1. You can’t step into the same river once (Cratylus, via Heraclitus)
The Presocratic philosopher Heraclitus was famous—or infamous—for asserting that one cannot step into the same river twice. That claim at least makes linguistic sense, which seems to be more than can be said of the more radical version of the idea propounded by Cratylus, a follower of Heraclitus. The wisdom of Cratylus (as we might call it) is: you can’t step into the same river even once. This boggles. What can “the same” mean when what is at issue is a single river on a single occasion? One is reminded of this absurdist joke: “What’s the difference between a duck? One of its legs is both the same!” Yet, if we start with Heraclitus, we can make sense of Cratylus.
Now, admittedly, the original Heraclitean version of the idea is itself hardly pellucid. Not for nothing was Heraclitus known as “the riddler.” Moreover, all we have from Heraclitus are fragments. Still, there is a fairly obvious—if philosophically challenging—interpretation of his claim that you can’t step into the same river twice. It’s this: the second time you step into what you take to be the same river, it is actually a different river, because the water has changed. Other fragments from Heraclitus suggest that he intended the river only as a nice example; he believed everything to be in a state of constant flux, such that, after some time has passed, speaking of “the same” anything (river, house, tree, what have you) is folly. “Everything flows,” Heraclitus said. Philosophers speak of the Heraclitean “flux.”
We can return now to Cratylus. I will work from a report of his views by Aristotle:
His [Cratylus’s] mature position was that speech of any kind was radically inappropriate and that expression should be restricted to the movement of the finger. He was appalled [Aristotle continues] that Heraclitus had claimed that you could not step twice into the same river. In his, Cratylus’s, opinion it was already going too far to admit stepping into the same river once.[5]

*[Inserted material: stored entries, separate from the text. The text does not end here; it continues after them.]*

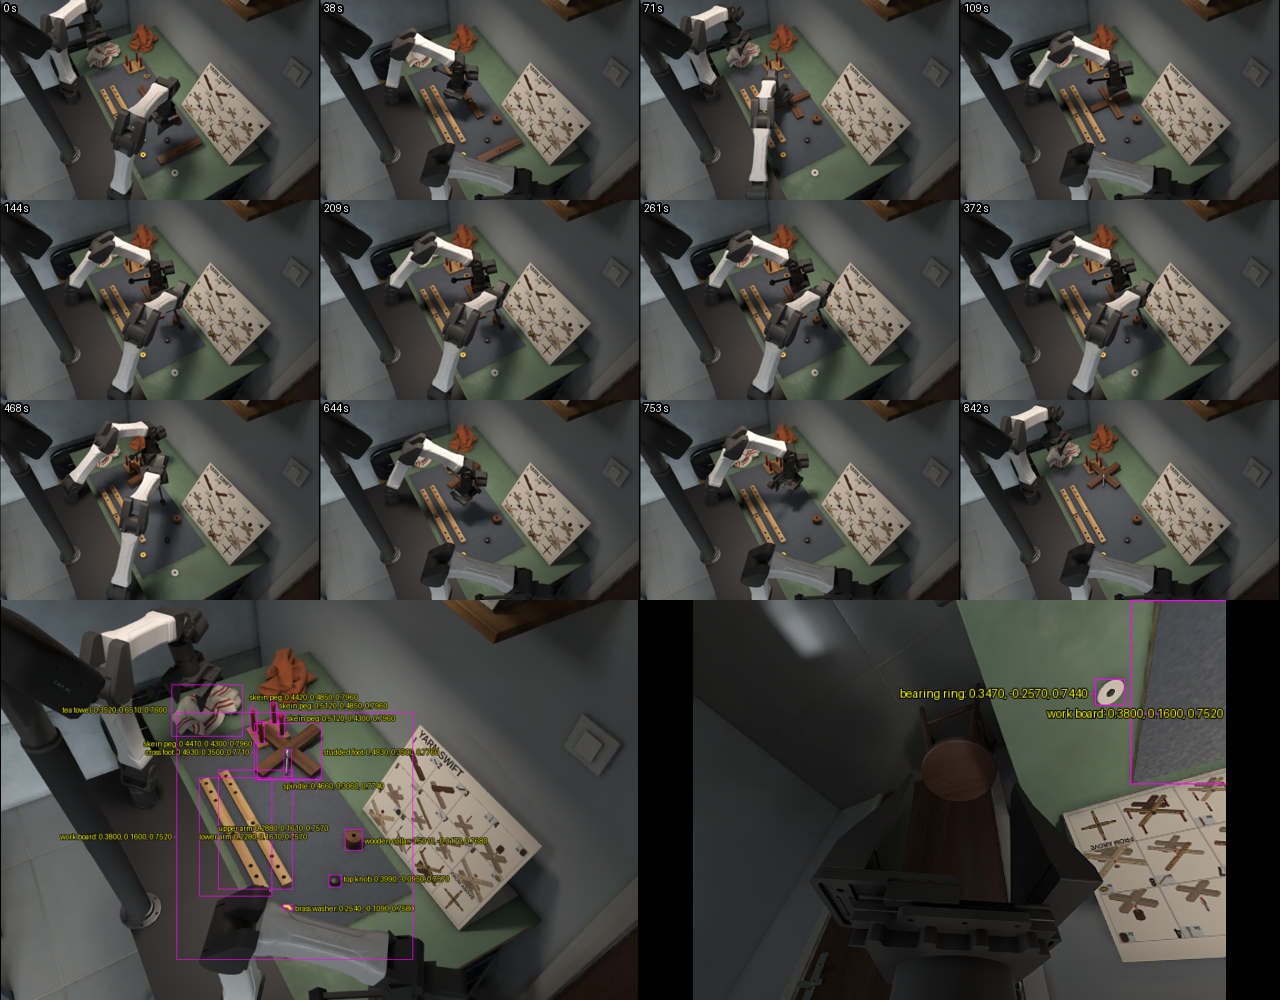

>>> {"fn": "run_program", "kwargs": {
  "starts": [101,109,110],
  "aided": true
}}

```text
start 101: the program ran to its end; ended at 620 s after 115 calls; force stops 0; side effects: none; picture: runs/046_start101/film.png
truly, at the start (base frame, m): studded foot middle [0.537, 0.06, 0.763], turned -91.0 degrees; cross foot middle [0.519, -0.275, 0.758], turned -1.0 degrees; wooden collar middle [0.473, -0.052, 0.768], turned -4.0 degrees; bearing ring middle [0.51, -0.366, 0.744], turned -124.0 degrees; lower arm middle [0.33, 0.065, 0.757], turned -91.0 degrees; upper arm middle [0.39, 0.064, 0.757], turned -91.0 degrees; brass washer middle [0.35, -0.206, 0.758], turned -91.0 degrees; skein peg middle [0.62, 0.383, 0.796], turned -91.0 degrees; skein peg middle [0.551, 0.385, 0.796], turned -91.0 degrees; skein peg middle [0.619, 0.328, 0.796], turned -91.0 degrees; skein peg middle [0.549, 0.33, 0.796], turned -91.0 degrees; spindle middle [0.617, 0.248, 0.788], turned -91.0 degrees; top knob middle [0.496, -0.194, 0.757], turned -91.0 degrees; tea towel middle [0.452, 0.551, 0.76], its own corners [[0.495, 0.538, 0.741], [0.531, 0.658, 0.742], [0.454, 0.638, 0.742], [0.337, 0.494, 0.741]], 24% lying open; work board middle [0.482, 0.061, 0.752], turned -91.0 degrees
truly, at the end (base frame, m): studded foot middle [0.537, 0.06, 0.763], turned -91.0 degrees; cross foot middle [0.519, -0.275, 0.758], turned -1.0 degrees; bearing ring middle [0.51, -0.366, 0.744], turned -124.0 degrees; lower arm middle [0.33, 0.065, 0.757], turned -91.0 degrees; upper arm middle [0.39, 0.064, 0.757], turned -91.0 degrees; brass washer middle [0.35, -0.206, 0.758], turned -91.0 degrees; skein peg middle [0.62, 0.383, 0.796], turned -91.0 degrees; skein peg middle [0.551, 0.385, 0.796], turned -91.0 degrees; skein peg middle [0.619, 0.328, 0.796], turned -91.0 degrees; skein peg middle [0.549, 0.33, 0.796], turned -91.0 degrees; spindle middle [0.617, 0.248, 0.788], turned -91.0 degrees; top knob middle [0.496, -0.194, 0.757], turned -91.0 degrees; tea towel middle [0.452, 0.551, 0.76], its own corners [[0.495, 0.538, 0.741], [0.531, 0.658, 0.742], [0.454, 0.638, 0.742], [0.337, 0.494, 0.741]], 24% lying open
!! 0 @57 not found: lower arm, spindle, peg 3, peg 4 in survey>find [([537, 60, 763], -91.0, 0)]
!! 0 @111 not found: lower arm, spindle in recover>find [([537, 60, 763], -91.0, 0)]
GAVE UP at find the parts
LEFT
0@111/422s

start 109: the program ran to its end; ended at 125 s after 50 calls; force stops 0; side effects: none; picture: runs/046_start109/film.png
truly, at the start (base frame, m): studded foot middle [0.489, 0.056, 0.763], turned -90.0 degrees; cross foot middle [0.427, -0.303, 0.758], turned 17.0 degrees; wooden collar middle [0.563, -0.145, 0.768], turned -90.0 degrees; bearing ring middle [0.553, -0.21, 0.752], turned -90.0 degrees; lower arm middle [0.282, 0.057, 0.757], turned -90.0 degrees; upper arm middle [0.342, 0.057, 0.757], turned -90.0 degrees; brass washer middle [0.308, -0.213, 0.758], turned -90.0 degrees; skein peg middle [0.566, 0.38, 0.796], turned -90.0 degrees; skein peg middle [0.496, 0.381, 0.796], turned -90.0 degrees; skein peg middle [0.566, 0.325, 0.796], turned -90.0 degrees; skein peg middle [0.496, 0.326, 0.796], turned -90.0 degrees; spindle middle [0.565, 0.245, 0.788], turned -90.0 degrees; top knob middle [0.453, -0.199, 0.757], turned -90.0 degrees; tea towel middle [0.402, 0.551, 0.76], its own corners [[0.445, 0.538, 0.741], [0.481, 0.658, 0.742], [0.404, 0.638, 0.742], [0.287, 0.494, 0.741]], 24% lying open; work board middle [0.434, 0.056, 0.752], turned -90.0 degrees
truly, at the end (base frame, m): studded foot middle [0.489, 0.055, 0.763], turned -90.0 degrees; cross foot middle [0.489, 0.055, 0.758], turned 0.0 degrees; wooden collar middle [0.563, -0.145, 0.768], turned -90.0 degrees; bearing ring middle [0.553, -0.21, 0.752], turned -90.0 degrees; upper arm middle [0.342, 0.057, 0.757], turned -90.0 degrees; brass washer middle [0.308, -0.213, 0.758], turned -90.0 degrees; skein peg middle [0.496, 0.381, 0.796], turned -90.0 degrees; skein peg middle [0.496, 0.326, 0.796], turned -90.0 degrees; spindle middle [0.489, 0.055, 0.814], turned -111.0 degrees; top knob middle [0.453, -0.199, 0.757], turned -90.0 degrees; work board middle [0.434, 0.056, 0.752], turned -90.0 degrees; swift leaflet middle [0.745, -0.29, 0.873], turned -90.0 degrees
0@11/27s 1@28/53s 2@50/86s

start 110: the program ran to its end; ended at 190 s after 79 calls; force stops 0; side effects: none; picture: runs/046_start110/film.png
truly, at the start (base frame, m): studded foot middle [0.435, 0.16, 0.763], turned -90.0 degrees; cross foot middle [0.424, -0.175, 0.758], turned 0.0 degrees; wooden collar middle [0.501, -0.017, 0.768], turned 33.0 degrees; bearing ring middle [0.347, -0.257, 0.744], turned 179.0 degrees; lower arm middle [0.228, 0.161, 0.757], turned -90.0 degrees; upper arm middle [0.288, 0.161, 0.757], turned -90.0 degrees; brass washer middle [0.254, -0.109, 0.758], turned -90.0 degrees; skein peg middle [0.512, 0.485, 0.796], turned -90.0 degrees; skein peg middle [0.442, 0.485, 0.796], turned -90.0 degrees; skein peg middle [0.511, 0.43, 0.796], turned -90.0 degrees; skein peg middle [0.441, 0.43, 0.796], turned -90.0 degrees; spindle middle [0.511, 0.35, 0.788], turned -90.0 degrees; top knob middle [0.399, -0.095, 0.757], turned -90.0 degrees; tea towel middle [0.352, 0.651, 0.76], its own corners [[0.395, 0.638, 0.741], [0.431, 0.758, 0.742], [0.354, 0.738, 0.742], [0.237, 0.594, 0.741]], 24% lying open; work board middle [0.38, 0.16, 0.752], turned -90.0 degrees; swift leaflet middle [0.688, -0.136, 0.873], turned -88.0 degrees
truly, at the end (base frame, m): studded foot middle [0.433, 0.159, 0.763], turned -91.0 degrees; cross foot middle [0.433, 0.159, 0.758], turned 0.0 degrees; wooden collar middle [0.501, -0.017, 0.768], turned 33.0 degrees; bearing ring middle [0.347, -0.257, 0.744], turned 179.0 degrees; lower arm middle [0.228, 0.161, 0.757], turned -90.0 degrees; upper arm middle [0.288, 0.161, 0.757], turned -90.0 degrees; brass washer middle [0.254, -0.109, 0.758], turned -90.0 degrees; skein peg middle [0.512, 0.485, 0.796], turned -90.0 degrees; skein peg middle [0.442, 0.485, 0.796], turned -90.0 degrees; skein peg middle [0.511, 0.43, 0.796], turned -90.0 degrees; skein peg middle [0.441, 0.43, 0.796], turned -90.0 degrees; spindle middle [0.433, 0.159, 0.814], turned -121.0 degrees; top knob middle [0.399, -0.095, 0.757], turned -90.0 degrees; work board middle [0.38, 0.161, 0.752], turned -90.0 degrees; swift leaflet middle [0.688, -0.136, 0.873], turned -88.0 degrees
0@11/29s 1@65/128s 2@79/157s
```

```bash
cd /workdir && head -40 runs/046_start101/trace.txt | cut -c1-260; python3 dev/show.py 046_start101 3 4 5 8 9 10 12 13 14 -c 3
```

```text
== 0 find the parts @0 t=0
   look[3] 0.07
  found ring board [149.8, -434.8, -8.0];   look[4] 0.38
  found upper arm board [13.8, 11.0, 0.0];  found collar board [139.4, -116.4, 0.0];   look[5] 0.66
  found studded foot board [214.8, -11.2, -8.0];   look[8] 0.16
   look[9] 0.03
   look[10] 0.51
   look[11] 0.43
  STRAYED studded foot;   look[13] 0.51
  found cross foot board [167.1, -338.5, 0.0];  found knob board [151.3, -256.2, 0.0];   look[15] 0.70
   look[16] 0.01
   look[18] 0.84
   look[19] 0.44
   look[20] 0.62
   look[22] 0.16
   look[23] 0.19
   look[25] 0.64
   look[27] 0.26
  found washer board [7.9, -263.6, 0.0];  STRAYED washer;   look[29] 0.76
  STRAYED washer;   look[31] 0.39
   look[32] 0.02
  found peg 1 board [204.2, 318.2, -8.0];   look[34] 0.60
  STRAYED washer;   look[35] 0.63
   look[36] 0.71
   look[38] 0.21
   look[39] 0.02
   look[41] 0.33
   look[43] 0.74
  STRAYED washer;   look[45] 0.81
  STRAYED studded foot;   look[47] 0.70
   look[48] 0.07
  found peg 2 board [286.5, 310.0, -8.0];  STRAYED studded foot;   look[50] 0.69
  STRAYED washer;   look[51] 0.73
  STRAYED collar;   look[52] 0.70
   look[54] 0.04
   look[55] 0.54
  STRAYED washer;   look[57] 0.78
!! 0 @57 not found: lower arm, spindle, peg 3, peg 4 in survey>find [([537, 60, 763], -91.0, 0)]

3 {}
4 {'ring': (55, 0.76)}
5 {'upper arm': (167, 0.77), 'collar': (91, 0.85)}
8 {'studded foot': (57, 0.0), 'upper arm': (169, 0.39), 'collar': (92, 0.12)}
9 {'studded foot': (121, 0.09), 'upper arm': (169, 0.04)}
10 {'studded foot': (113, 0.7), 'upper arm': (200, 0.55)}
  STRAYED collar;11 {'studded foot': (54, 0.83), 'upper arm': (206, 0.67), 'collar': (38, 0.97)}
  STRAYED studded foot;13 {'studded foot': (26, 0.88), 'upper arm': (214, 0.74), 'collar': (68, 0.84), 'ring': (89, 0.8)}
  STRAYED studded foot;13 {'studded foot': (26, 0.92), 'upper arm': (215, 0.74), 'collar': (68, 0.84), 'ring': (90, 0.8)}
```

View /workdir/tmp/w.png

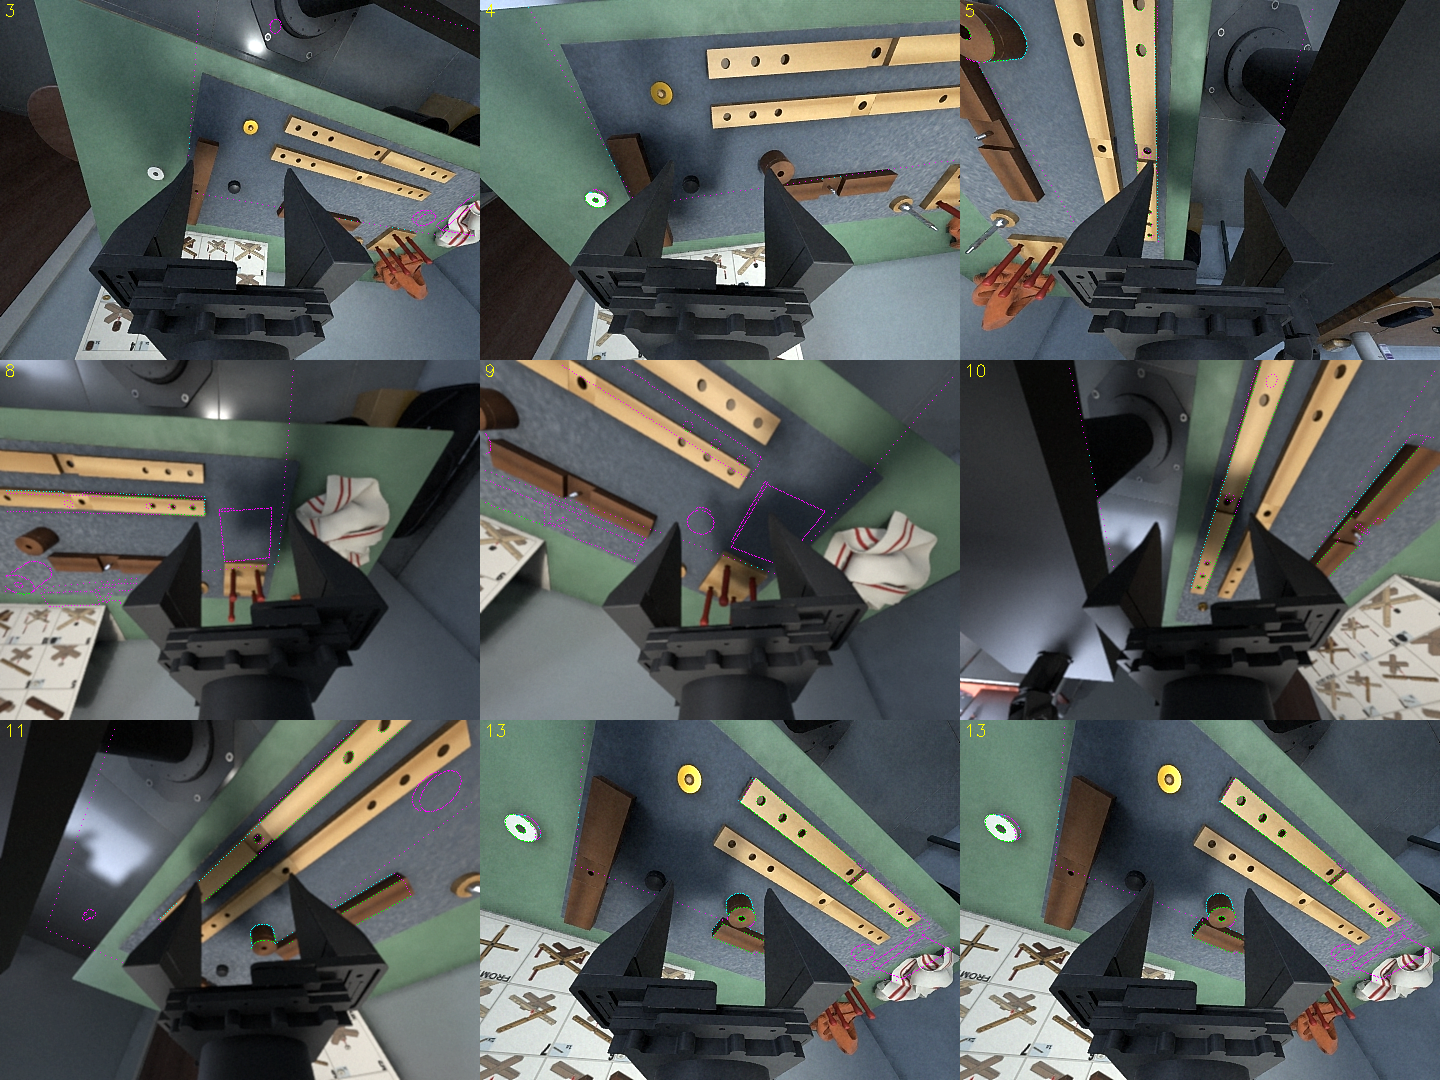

The Cratylian version of the idea about the river is, I venture, as follows: You can’t step in the same river even once, the reason being, things change so fast that, by the time your foot hits the river bed, it’s a different river than the one it was. (So, really, two watery states of affairs—at least two—are at stake; Cratylus is comparing them and finding differences between them.) Again, the thought does not mean to cover only rivers. Further, and still working from the report by Aristotle, Cratylus seems also to hold that the world’s frenzied rate of change falsifies all speech. Why? Well, what I say might be true when I start saying it, but once the words are out of my mouth the world has changed. Jonathan Barnes likens the situation (our constant situation, according to Cratylus) to trying to give the temperature of a pot of water on a high boil. So—Aristotle’s report seems to say—we should abandon speech.[6] As to “the movement of the finger,” I presume Cratylus allowed himself that minimal communication in order to show that he had heard the things (the various falsehoods!) people said to him, and perhaps also to express various requests.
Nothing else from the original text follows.